Even more valuable than the occasional big play would be a consistent push on the ground, and things went so sour for the running game last Sunday it's easy to forget how it started. On the Packers' opening drive of the game, the first five running plays by Brandon Jackson and Wynn gained 8, 4, 5, 3 and 7 yards, or 5.4 per rush.

That helped get the offense going, though the drive stalled and ended with a missed field goal. With the ground game scuffling after that, Favre took over and got the offense into a rhythm with a lot of short passes that picked up yards and moved the chains.

The offense ended up scoring four touchdowns in five possessions in the second half, and five in eight drives going back to the second quarter.

Favre said this week he definitely senses when the offense is in rhythm like that, and offensive coordinator Joe Philbin added that, from the coaches' box above Giants Stadium, he could see it in the little things that aren't obvious to everyone watching.

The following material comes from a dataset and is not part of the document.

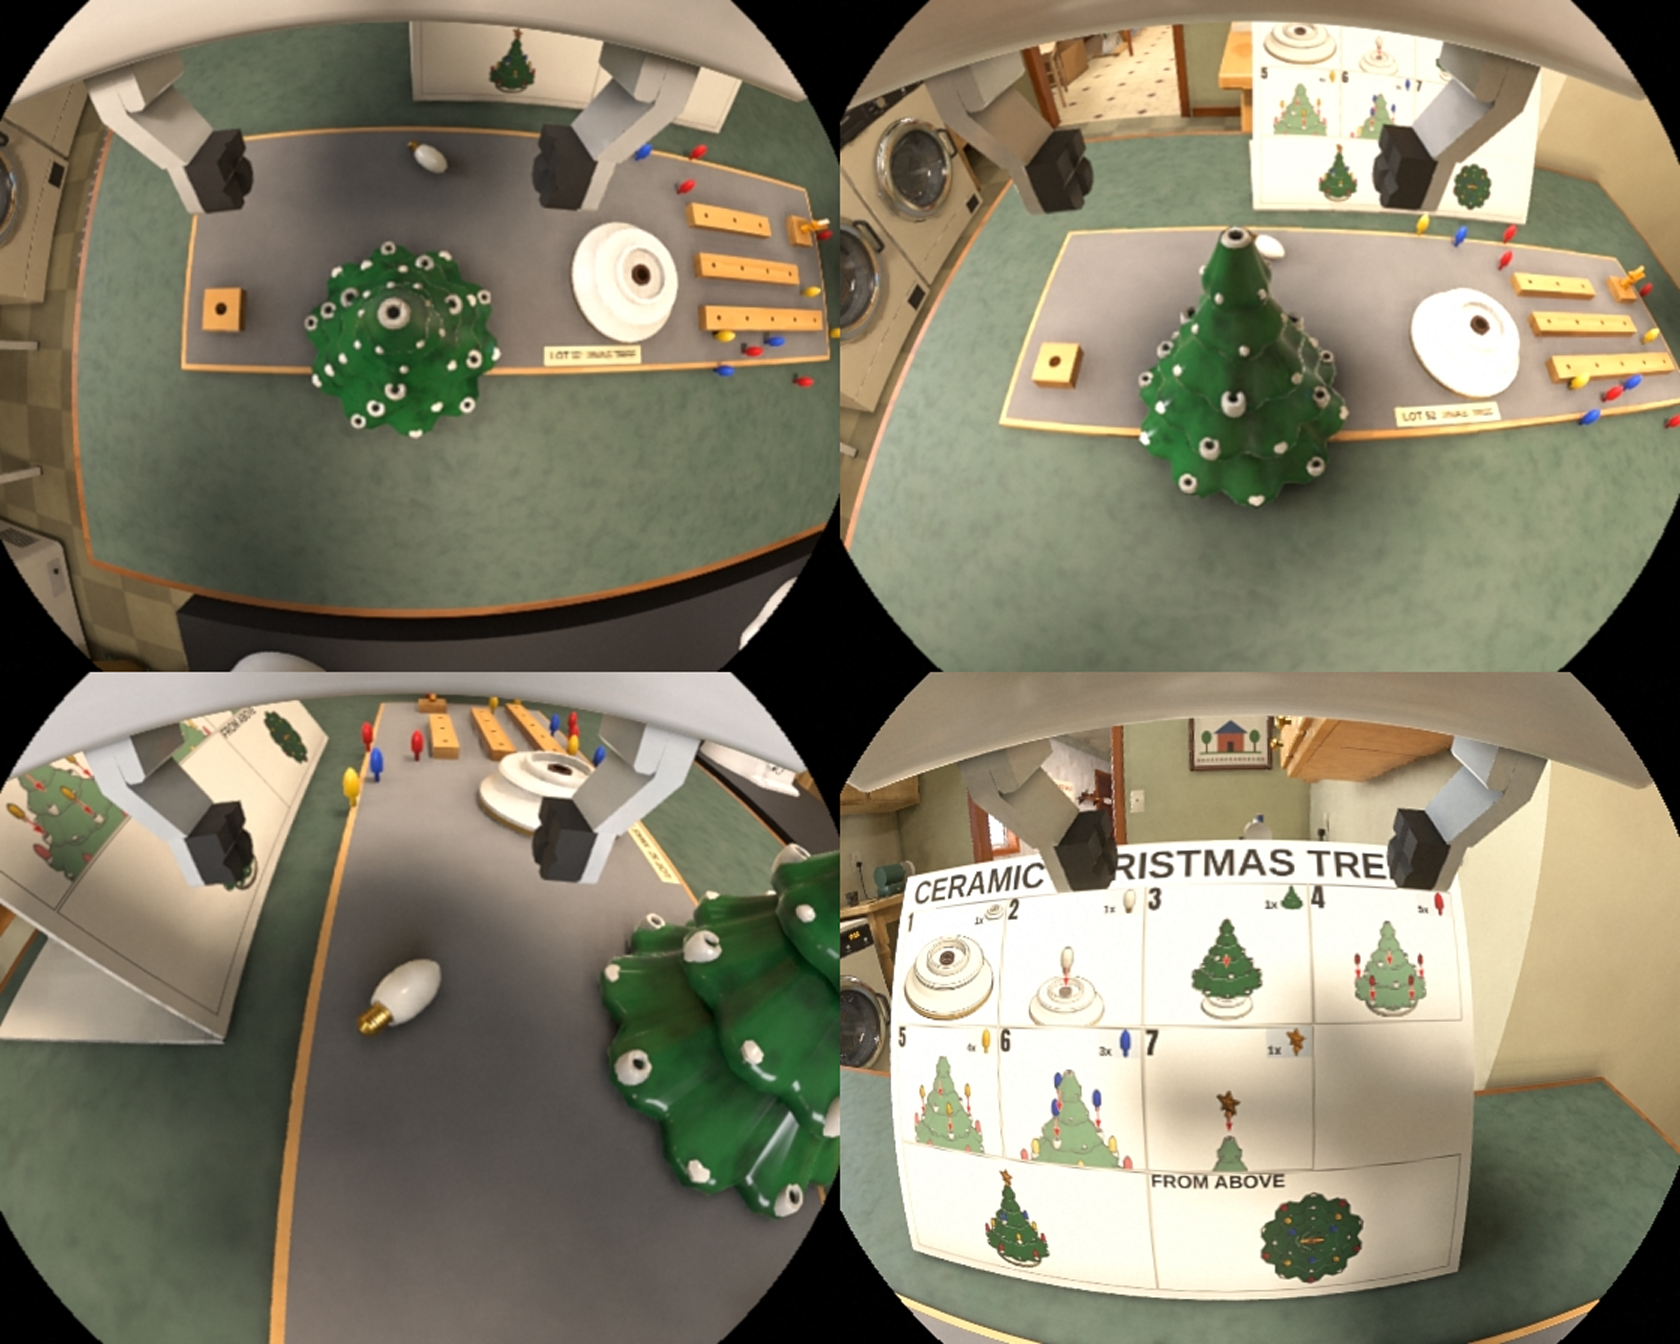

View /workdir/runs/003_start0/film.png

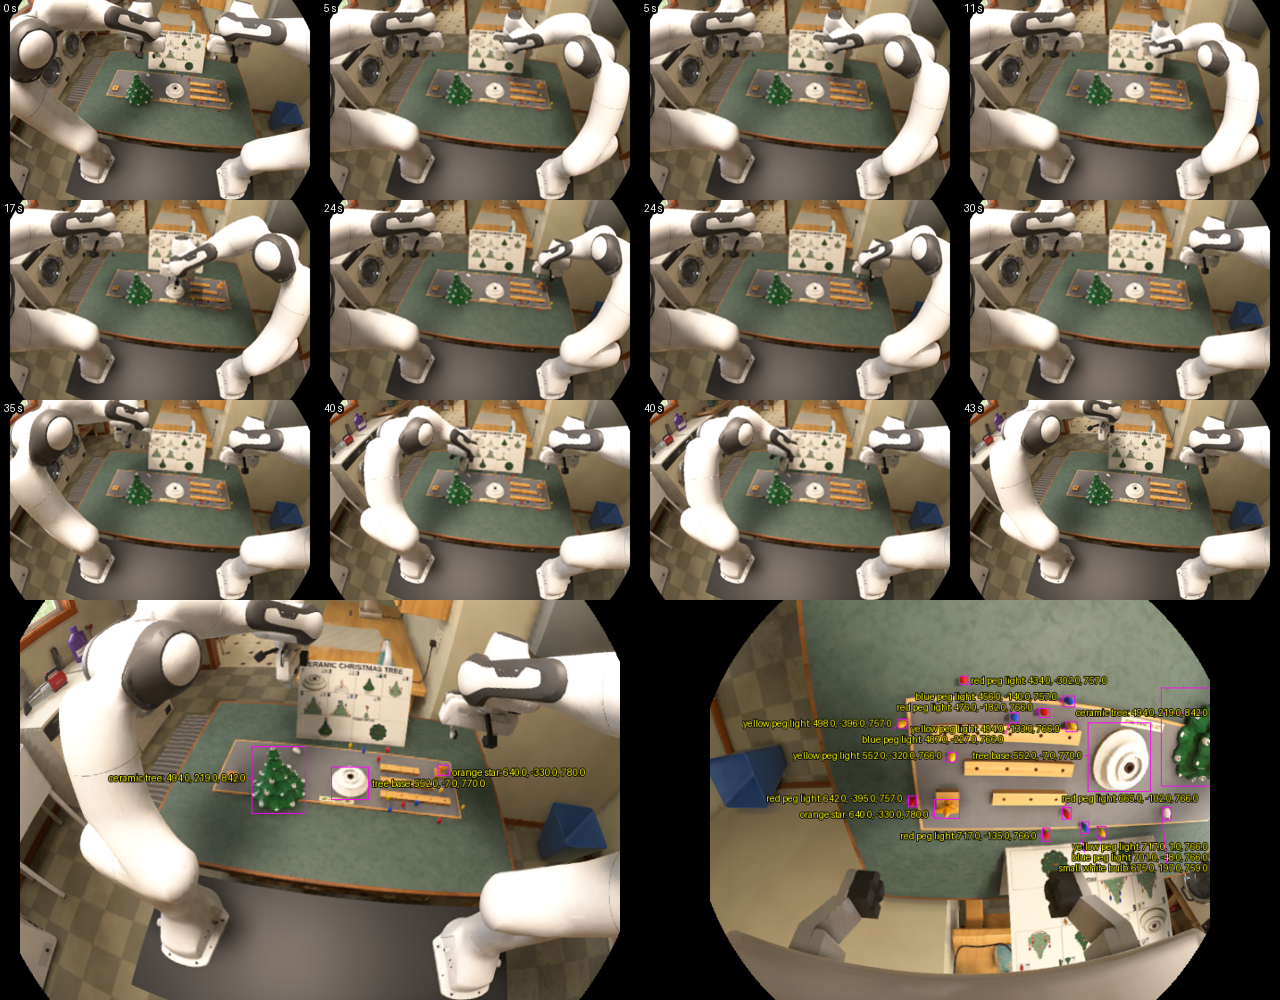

"The guys were getting in and out, they were covering the ball, helping their teammates up off the ground, getting back in the huddle," Philbin said. "Those are things we preach on a consistent basis, and that's the type of team we'd like to be every Sunday.

"How you play the game is at times more important than exactly what play you're running or what you're doing. We've really stressed that you have to play the game the right way -- play it fast, play it confidently, and tempo is a huge part of it."

The offensive line would just as soon establish that tempo with the ground game, because the short passing game won't necessarily be available against every defense. And the linemen know Head Coach Mike McCarthy would prefer to run the ball, if the results are there.

"He wants us to be known as a smash-mouth hard-nosed football team, and you have to run the ball to do that, to fit into that category," Wells said. "When you run the ball, it's physical. Those are your most physical plays on offense.

"He's definitely into the run, he's pressing that. He wants us to improve that aspect so we can really open up bigger plays in the passing game, because you can't run checkdowns the whole year. You have to be able to get the ball further down the field, and in order to do that you have to be able to open up the defense with the rushing attack."